09/23/2011 09:56 pm ET | Updated Nov 22, 2011

New Academy Rules Restrict Awards Season Events

In Hollywood, social events are part of the business, especially when it comes to awards season. During Oscar season, studios bust out the big bucks and throw lavish parties as a subtle tool of persuasion for members of the academy to "consider" their films in their respective nominated categories. These promotional events have become such a mainstay of the award season protocol that media coverage has even gone so far as to cover the parties themselves. But to this, the academy says 'no more.'

New regulations passed down from the Academy Wednesday would limit the kinds of events that voters are allowed to attend; the policy becomes even stricter during the period between when the nominations are announced and the actual awards ceremony. Under the new rules, once the nominations are announced on January 24, voters are only allowed to attend a promotional party or event if it includes a screening. Academy members are allowed to attend screenings with cast and crew on hand for a question-and-answer session, but receptions with food or drinks following these sessions are forbidden. There are no restrictions regarding how many screenings of a film can occur, but cast and crew members may only participate in a maximum of two panel discussions. Prior to nominations, these rules are lax and allow screenings with food and beverages, but the Academy felt that after nominations, these events undoubtedly serve as a campaign tool.

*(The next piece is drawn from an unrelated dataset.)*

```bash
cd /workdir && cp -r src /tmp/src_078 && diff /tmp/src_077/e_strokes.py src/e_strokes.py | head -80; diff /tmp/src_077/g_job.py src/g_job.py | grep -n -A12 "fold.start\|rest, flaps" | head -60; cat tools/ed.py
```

Despite these seemingly rigid rules, there are still vast gaps in the Academy's policy that proves to be puzzling given the recent crackdown. Many question why the rules aren't as rigid prior to the nominations and cite a lack of consistency. The Academy still wanted celebrity-studded Q&A sessions to encourage members to attend films on the big screen; as Academy COO, Ric Robertson admits to the Miami Herald, "It's a lot easier to get people into theaters if there is going to be a discussion with a director and actor afterwards." However, if this was the case, then why was the digital distribution of films to members made acceptable with these new rules? It would seem that putting restrictions on DVD screeners and, at the very least, digital distribution of films would aid in this cause more than dividing up awards season.

Although it may put a damper on the award season social calendar, organizers hope this move will create a level playing field for the smaller films whose productions can't compete on the level of the studios. In addition, these rules may breath new life into the Oscar, which is frequently seen as a stamp of approval that major studios can use to boost DVD and ticket sales. While these new regulations may seem a tad inconsistent, they are supposedly put in place with the best intentions. Robertson reflects these sentiments,

"For us, it was a matter of perception as much as anything," Robertson told The Wrap. "To the extent that you guys were writing about parties and campaigns and things other than the work itself, that's not good for us. We want to do everything we can to put the focus back on the work."